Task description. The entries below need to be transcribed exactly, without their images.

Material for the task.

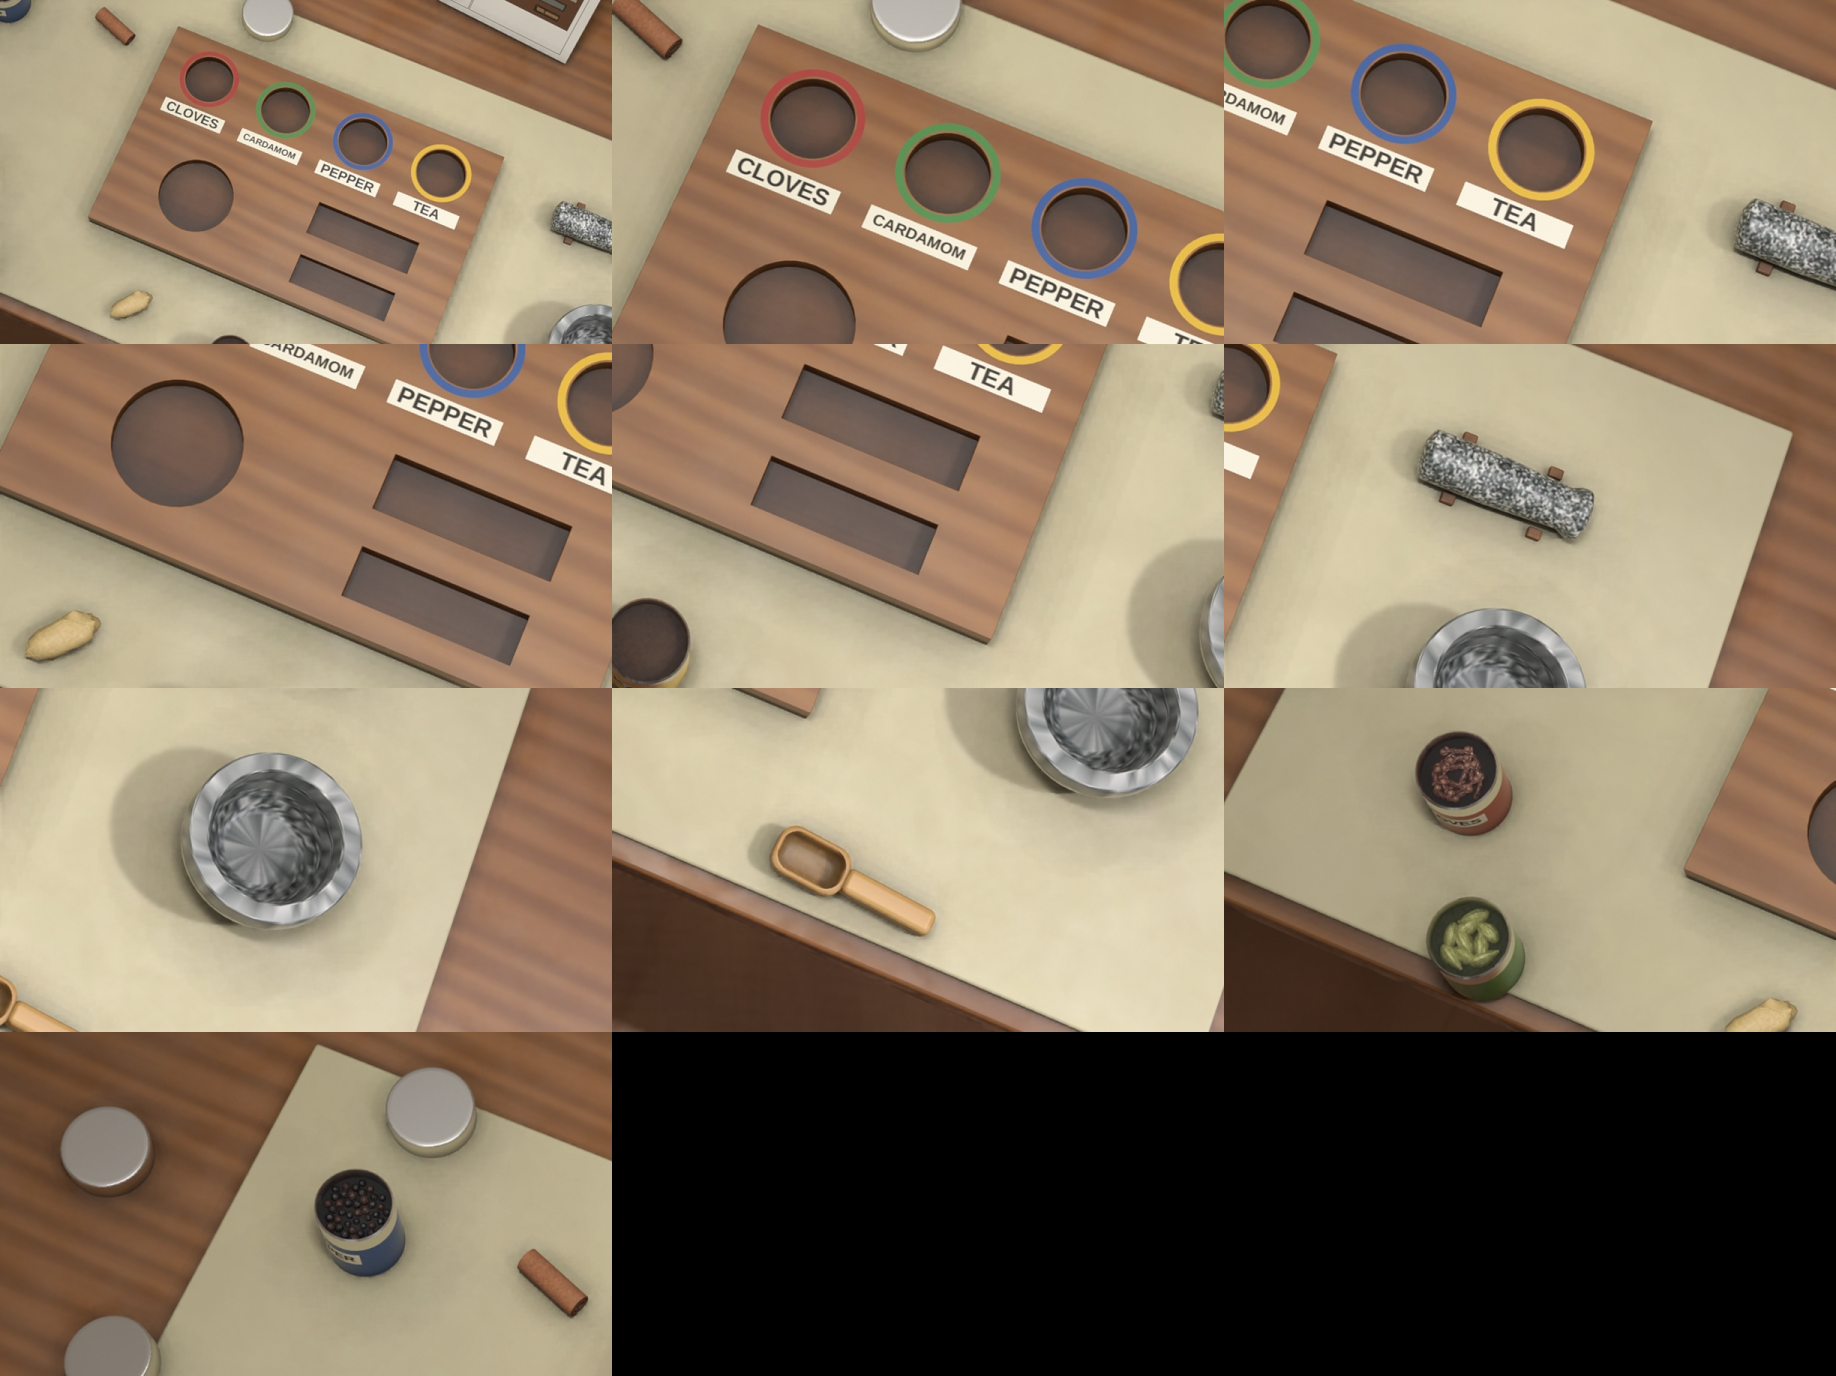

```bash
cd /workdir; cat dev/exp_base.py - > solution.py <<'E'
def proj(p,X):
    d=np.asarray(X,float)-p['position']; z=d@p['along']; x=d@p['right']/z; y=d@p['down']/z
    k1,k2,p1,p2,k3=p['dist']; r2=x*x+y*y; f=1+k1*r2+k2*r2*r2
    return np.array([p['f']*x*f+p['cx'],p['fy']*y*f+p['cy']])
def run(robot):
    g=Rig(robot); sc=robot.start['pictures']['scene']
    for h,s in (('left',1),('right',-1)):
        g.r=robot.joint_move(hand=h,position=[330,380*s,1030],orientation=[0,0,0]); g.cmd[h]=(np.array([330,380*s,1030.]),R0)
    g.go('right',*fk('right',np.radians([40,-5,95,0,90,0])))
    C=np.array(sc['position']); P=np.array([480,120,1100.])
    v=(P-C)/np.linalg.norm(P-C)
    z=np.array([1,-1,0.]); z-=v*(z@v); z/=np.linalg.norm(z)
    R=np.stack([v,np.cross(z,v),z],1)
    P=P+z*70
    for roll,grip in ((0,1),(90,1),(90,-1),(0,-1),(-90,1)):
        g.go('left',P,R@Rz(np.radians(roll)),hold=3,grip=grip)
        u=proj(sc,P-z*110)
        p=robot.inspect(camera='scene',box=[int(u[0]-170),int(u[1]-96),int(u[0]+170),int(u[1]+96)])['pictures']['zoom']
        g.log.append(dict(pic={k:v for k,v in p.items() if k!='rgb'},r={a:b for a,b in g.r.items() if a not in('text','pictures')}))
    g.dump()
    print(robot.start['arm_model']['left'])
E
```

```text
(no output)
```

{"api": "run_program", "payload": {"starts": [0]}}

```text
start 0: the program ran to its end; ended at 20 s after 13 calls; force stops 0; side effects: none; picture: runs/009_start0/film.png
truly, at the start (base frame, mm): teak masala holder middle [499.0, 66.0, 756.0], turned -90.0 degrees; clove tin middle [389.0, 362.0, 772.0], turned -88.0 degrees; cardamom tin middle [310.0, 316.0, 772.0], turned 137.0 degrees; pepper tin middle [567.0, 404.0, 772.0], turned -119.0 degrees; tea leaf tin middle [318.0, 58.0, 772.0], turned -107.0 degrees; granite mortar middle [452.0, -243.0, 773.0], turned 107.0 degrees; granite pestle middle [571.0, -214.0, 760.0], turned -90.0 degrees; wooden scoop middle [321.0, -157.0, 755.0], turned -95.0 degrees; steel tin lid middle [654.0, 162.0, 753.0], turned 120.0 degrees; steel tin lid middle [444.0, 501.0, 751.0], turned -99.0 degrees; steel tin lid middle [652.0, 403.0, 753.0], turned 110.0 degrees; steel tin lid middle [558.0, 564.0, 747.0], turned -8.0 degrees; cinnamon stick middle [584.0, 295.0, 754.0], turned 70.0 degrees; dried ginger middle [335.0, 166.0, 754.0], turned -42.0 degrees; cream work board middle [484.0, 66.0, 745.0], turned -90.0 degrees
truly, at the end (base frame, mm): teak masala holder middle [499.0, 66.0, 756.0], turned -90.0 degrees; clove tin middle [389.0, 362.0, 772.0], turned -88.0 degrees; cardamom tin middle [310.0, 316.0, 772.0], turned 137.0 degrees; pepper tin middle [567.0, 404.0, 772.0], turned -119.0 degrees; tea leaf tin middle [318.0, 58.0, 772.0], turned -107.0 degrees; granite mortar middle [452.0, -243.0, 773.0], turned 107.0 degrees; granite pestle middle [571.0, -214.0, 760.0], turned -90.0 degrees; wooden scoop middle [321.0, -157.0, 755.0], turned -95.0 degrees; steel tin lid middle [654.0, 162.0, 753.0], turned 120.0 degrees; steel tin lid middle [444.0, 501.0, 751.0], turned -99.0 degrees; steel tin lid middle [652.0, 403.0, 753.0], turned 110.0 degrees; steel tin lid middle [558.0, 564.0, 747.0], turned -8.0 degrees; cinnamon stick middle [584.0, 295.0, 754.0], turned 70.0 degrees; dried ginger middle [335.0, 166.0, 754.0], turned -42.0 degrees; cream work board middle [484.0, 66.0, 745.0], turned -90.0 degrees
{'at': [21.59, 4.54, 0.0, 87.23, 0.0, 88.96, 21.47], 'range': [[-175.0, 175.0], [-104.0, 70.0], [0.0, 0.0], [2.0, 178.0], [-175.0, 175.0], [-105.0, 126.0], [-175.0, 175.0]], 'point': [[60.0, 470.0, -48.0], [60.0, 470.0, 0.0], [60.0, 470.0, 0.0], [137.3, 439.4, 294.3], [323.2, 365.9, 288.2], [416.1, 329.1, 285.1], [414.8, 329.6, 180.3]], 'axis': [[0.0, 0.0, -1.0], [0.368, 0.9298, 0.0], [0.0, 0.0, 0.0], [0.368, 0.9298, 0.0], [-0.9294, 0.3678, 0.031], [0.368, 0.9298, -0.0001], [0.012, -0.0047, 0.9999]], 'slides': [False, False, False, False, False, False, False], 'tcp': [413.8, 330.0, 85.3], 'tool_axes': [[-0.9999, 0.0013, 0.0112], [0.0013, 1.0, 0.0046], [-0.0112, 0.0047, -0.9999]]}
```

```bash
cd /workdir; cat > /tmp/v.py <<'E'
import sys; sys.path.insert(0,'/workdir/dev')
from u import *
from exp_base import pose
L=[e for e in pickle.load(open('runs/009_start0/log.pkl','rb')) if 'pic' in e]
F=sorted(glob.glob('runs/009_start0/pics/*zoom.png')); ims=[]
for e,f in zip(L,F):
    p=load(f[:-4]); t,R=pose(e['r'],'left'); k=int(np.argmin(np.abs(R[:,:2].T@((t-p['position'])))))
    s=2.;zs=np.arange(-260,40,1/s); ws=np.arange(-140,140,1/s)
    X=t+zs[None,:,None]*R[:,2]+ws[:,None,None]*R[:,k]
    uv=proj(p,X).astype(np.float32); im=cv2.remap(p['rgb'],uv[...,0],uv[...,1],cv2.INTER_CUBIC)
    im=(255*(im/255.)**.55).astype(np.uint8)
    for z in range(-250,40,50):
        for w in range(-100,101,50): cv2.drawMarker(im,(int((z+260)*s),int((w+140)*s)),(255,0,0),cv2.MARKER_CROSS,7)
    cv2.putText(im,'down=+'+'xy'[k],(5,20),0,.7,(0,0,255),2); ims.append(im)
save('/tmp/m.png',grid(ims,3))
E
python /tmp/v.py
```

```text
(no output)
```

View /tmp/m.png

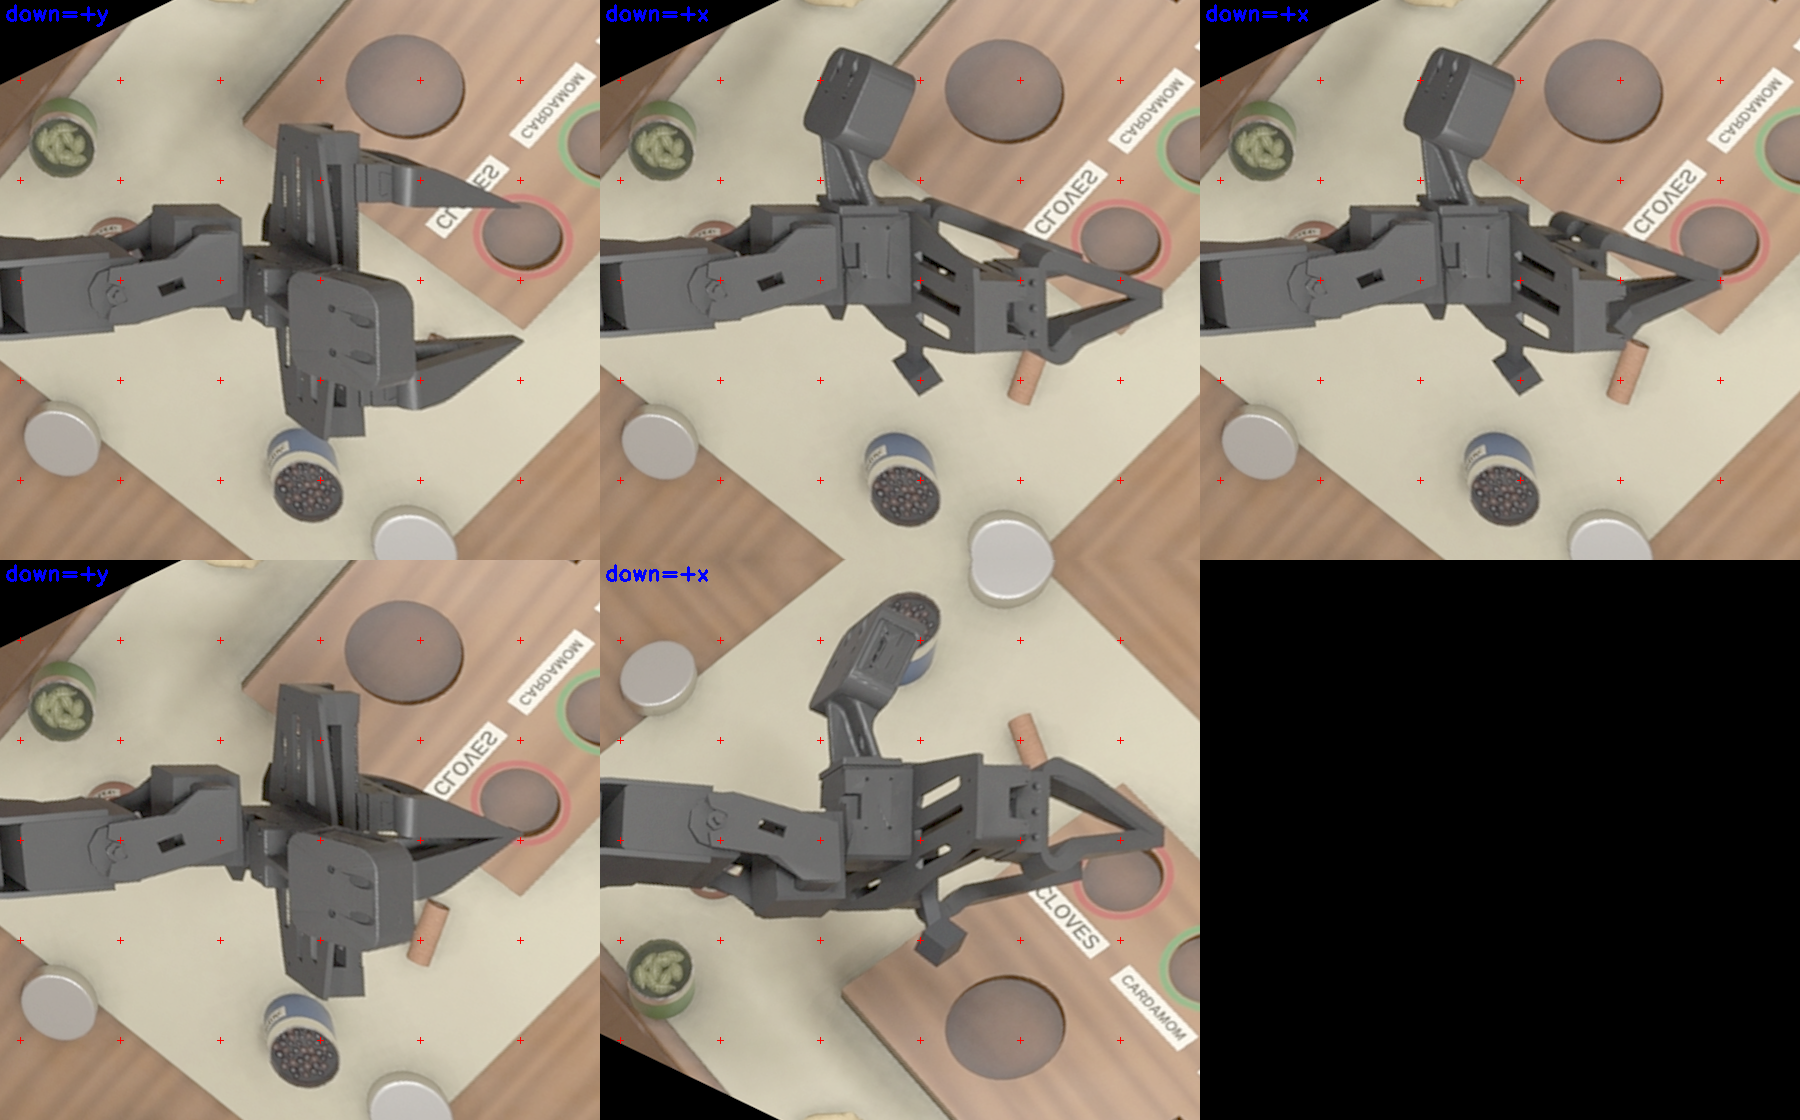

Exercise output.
```bash
cd /workdir; cat dev/exp_base.py - > solution.py <<'E'
def proj(p,X):
    d=np.asarray(X,float)-p['position']; z=d@p['along']; x=d@p['right']/z; y=d@p['down']/z
    k1,k2,p1,p2,k3=p['dist']; r2=x*x+y*y; f=1+k1*r2+k2*r2*r2
    return np.array([p['f']*x*f+p['cx'],p['fy']*y*f+p['cy']])
def run(robot):
    g=Rig(robot); sc=robot.start['pictures']['scene']
    for h,s in (('left',1),('right',-1)):
        g.r=robot.joint_move(hand=h,position=[330,380*s,1030],orientation=[0,0,0]); g.cmd[h]=(np.array([330,380*s,1030.]),R0)
    g.go('right',*fk('right',np.radians([40,-5,95,0,90,0])))
    C=np.array(sc['position']); P=np.array([480,120,1100.])
    v=(P-C)/np.linalg.norm(P-C)
    z=np.array([1,-1,0.]); z-=v*(z@v); z/=np.linalg.norm(z)
    R=np.stack([v,np.cross(z,v),z],1)
    P=P+z*70
    for roll,grip in ((0,1),(90,1),(90,-1),(0,-1),(-90,1)):
        g.go('left',P,R@Rz(np.radians(roll)),hold=3,grip=grip)
        u=proj(sc,P-z*110)
        p=robot.inspect(camera='scene',box=[int(u[0]-170),int(u[1]-96),int(u[0]+170),int(u[1]+96)])['pictures']['zoom']
        g.log.append(dict(pic={k:v for k,v in p.items() if k!='rgb'},r={a:b for a,b in g.r.items() if a not in('text','pictures')}))
    g.dump()
    print(robot.start['arm_model']['left'])
E
```

```text
(no output)
```

{"api": "run_program", "payload": {"starts": [0]}}

```text
start 0: the program ran to its end; ended at 20 s after 13 calls; force stops 0; side effects: none; picture: runs/009_start0/film.png
truly, at the start (base frame, mm): teak masala holder middle [499.0, 66.0, 756.0], turned -90.0 degrees; clove tin middle [389.0, 362.0, 772.0], turned -88.0 degrees; cardamom tin middle [310.0, 316.0, 772.0], turned 137.0 degrees; pepper tin middle [567.0, 404.0, 772.0], turned -119.0 degrees; tea leaf tin middle [318.0, 58.0, 772.0], turned -107.0 degrees; granite mortar middle [452.0, -243.0, 773.0], turned 107.0 degrees; granite pestle middle [571.0, -214.0, 760.0], turned -90.0 degrees; wooden scoop middle [321.0, -157.0, 755.0], turned -95.0 degrees; steel tin lid middle [654.0, 162.0, 753.0], turned 120.0 degrees; steel tin lid middle [444.0, 501.0, 751.0], turned -99.0 degrees; steel tin lid middle [652.0, 403.0, 753.0], turned 110.0 degrees; steel tin lid middle [558.0, 564.0, 747.0], turned -8.0 degrees; cinnamon stick middle [584.0, 295.0, 754.0], turned 70.0 degrees; dried ginger middle [335.0, 166.0, 754.0], turned -42.0 degrees; cream work board middle [484.0, 66.0, 745.0], turned -90.0 degrees
truly, at the end (base frame, mm): teak masala holder middle [499.0, 66.0, 756.0], turned -90.0 degrees; clove tin middle [389.0, 362.0, 772.0], turned -88.0 degrees; cardamom tin middle [310.0, 316.0, 772.0], turned 137.0 degrees; pepper tin middle [567.0, 404.0, 772.0], turned -119.0 degrees; tea leaf tin middle [318.0, 58.0, 772.0], turned -107.0 degrees; granite mortar middle [452.0, -243.0, 773.0], turned 107.0 degrees; granite pestle middle [571.0, -214.0, 760.0], turned -90.0 degrees; wooden scoop middle [321.0, -157.0, 755.0], turned -95.0 degrees; steel tin lid middle [654.0, 162.0, 753.0], turned 120.0 degrees; steel tin lid middle [444.0, 501.0, 751.0], turned -99.0 degrees; steel tin lid middle [652.0, 403.0, 753.0], turned 110.0 degrees; steel tin lid middle [558.0, 564.0, 747.0], turned -8.0 degrees; cinnamon stick middle [584.0, 295.0, 754.0], turned 70.0 degrees; dried ginger middle [335.0, 166.0, 754.0], turned -42.0 degrees; cream work board middle [484.0, 66.0, 745.0], turned -90.0 degrees
{'at': [21.59, 4.54, 0.0, 87.23, 0.0, 88.96, 21.47], 'range': [[-175.0, 175.0], [-104.0, 70.0], [0.0, 0.0], [2.0, 178.0], [-175.0, 175.0], [-105.0, 126.0], [-175.0, 175.0]], 'point': [[60.0, 470.0, -48.0], [60.0, 470.0, 0.0], [60.0, 470.0, 0.0], [137.3, 439.4, 294.3], [323.2, 365.9, 288.2], [416.1, 329.1, 285.1], [414.8, 329.6, 180.3]], 'axis': [[0.0, 0.0, -1.0], [0.368, 0.9298, 0.0], [0.0, 0.0, 0.0], [0.368, 0.9298, 0.0], [-0.9294, 0.3678, 0.031], [0.368, 0.9298, -0.0001], [0.012, -0.0047, 0.9999]], 'slides': [False, False, False, False, False, False, False], 'tcp': [413.8, 330.0, 85.3], 'tool_axes': [[-0.9999, 0.0013, 0.0112], [0.0013, 1.0, 0.0046], [-0.0112, 0.0047, -0.9999]]}
```

```bash
cd /workdir; cat > /tmp/v.py <<'E'
import sys; sys.path.insert(0,'/workdir/dev')
from u import *
from exp_base import pose
L=[e for e in pickle.load(open('runs/009_start0/log.pkl','rb')) if 'pic' in e]
F=sorted(glob.glob('runs/009_start0/pics/*zoom.png')); ims=[]
for e,f in zip(L,F):
    p=load(f[:-4]); t,R=pose(e['r'],'left'); k=int(np.argmin(np.abs(R[:,:2].T@((t-p['position'])))))
    s=2.;zs=np.arange(-260,40,1/s); ws=np.arange(-140,140,1/s)
    X=t+zs[None,:,None]*R[:,2]+ws[:,None,None]*R[:,k]
    uv=proj(p,X).astype(np.float32); im=cv2.remap(p['rgb'],uv[...,0],uv[...,1],cv2.INTER_CUBIC)
    im=(255*(im/255.)**.55).astype(np.uint8)
    for z in range(-250,40,50):
        for w in range(-100,101,50): cv2.drawMarker(im,(int((z+260)*s),int((w+140)*s)),(255,0,0),cv2.MARKER_CROSS,7)
    cv2.putText(im,'down=+'+'xy'[k],(5,20),0,.7,(0,0,255),2); ims.append(im)
save('/tmp/m.png',grid(ims,3))
E
python /tmp/v.py
```

```text
(no output)
```

View /tmp/m.png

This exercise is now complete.